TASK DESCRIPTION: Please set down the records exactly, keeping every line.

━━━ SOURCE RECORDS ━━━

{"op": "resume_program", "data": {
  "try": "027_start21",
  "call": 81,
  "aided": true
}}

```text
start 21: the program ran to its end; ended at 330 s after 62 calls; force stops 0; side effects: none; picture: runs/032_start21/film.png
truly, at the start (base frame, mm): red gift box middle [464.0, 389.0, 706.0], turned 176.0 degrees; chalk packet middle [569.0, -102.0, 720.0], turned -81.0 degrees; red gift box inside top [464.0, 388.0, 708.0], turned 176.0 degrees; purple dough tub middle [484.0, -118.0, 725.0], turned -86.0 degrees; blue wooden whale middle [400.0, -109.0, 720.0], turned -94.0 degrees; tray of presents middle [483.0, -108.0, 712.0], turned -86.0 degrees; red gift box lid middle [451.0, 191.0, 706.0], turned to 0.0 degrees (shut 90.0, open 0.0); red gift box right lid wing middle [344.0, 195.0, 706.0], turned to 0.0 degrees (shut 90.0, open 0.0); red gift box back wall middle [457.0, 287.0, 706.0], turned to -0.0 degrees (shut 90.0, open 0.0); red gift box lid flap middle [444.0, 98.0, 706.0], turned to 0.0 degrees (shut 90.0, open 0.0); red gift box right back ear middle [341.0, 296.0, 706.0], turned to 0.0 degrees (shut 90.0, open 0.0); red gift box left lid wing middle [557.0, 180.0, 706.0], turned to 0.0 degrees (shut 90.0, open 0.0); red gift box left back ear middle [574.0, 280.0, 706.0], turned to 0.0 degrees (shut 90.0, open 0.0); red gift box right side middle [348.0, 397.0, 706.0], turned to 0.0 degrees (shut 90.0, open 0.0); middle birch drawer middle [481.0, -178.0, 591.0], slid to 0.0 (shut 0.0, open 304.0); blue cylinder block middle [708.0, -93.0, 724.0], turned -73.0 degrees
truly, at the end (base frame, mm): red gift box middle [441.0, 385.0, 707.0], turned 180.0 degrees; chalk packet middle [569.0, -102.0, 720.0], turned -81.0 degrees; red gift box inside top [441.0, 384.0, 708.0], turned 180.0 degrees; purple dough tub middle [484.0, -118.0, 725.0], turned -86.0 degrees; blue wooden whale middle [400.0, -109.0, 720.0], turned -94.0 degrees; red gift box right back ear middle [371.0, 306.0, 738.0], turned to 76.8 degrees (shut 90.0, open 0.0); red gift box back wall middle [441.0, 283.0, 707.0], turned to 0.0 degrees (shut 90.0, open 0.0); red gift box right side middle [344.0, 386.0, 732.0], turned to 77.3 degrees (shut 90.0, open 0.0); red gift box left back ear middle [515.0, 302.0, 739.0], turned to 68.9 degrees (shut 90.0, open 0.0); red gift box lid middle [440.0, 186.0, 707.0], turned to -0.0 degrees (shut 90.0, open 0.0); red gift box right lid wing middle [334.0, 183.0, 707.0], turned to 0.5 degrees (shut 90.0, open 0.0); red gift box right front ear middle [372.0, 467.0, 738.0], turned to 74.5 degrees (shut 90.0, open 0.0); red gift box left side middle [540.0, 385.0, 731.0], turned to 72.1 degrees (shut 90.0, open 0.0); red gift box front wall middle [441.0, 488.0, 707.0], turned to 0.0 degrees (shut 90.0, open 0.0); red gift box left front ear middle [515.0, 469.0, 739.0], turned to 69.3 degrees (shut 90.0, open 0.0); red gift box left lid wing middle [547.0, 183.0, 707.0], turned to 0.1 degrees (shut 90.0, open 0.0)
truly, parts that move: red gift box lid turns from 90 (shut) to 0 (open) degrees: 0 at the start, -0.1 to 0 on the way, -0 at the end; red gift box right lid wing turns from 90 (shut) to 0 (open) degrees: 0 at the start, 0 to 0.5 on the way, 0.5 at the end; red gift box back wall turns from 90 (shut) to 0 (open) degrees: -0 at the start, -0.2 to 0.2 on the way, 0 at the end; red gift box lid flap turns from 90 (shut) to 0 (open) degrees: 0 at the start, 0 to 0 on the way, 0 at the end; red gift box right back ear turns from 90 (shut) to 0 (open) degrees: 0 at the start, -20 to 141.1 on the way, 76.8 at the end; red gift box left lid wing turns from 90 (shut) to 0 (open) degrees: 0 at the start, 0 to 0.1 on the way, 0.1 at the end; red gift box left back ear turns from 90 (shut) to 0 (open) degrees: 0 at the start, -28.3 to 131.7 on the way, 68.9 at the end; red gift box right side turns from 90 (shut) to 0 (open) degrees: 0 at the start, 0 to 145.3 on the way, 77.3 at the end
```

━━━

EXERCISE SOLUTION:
{"op": "resume_program", "data": {
  "try": "027_start21",
  "call": 81,
  "aided": true
}}

```text
start 21: the program ran to its end; ended at 330 s after 62 calls; force stops 0; side effects: none; picture: runs/032_start21/film.png
truly, at the start (base frame, mm): red gift box middle [464.0, 389.0, 706.0], turned 176.0 degrees; chalk packet middle [569.0, -102.0, 720.0], turned -81.0 degrees; red gift box inside top [464.0, 388.0, 708.0], turned 176.0 degrees; purple dough tub middle [484.0, -118.0, 725.0], turned -86.0 degrees; blue wooden whale middle [400.0, -109.0, 720.0], turned -94.0 degrees; tray of presents middle [483.0, -108.0, 712.0], turned -86.0 degrees; red gift box lid middle [451.0, 191.0, 706.0], turned to 0.0 degrees (shut 90.0, open 0.0); red gift box right lid wing middle [344.0, 195.0, 706.0], turned to 0.0 degrees (shut 90.0, open 0.0); red gift box back wall middle [457.0, 287.0, 706.0], turned to -0.0 degrees (shut 90.0, open 0.0); red gift box lid flap middle [444.0, 98.0, 706.0], turned to 0.0 degrees (shut 90.0, open 0.0); red gift box right back ear middle [341.0, 296.0, 706.0], turned to 0.0 degrees (shut 90.0, open 0.0); red gift box left lid wing middle [557.0, 180.0, 706.0], turned to 0.0 degrees (shut 90.0, open 0.0); red gift box left back ear middle [574.0, 280.0, 706.0], turned to 0.0 degrees (shut 90.0, open 0.0); red gift box right side middle [348.0, 397.0, 706.0], turned to 0.0 degrees (shut 90.0, open 0.0); middle birch drawer middle [481.0, -178.0, 591.0], slid to 0.0 (shut 0.0, open 304.0); blue cylinder block middle [708.0, -93.0, 724.0], turned -73.0 degrees
truly, at the end (base frame, mm): red gift box middle [441.0, 385.0, 707.0], turned 180.0 degrees; chalk packet middle [569.0, -102.0, 720.0], turned -81.0 degrees; red gift box inside top [441.0, 384.0, 708.0], turned 180.0 degrees; purple dough tub middle [484.0, -118.0, 725.0], turned -86.0 degrees; blue wooden whale middle [400.0, -109.0, 720.0], turned -94.0 degrees; red gift box right back ear middle [371.0, 306.0, 738.0], turned to 76.8 degrees (shut 90.0, open 0.0); red gift box back wall middle [441.0, 283.0, 707.0], turned to 0.0 degrees (shut 90.0, open 0.0); red gift box right side middle [344.0, 386.0, 732.0], turned to 77.3 degrees (shut 90.0, open 0.0); red gift box left back ear middle [515.0, 302.0, 739.0], turned to 68.9 degrees (shut 90.0, open 0.0); red gift box lid middle [440.0, 186.0, 707.0], turned to -0.0 degrees (shut 90.0, open 0.0); red gift box right lid wing middle [334.0, 183.0, 707.0], turned to 0.5 degrees (shut 90.0, open 0.0); red gift box right front ear middle [372.0, 467.0, 738.0], turned to 74.5 degrees (shut 90.0, open 0.0); red gift box left side middle [540.0, 385.0, 731.0], turned to 72.1 degrees (shut 90.0, open 0.0); red gift box front wall middle [441.0, 488.0, 707.0], turned to 0.0 degrees (shut 90.0, open 0.0); red gift box left front ear middle [515.0, 469.0, 739.0], turned to 69.3 degrees (shut 90.0, open 0.0); red gift box left lid wing middle [547.0, 183.0, 707.0], turned to 0.1 degrees (shut 90.0, open 0.0)
truly, parts that move: red gift box lid turns from 90 (shut) to 0 (open) degrees: 0 at the start, -0.1 to 0 on the way, -0 at the end; red gift box right lid wing turns from 90 (shut) to 0 (open) degrees: 0 at the start, 0 to 0.5 on the way, 0.5 at the end; red gift box back wall turns from 90 (shut) to 0 (open) degrees: -0 at the start, -0.2 to 0.2 on the way, 0 at the end; red gift box lid flap turns from 90 (shut) to 0 (open) degrees: 0 at the start, 0 to 0 on the way, 0 at the end; red gift box right back ear turns from 90 (shut) to 0 (open) degrees: 0 at the start, -20 to 141.1 on the way, 76.8 at the end; red gift box left lid wing turns from 90 (shut) to 0 (open) degrees: 0 at the start, 0 to 0.1 on the way, 0.1 at the end; red gift box left back ear turns from 90 (shut) to 0 (open) degrees: 0 at the start, -28.3 to 131.7 on the way, 68.9 at the end; red gift box right side turns from 90 (shut) to 0 (open) degrees: 0 at the start, 0 to 145.3 on the way, 77.3 at the end
```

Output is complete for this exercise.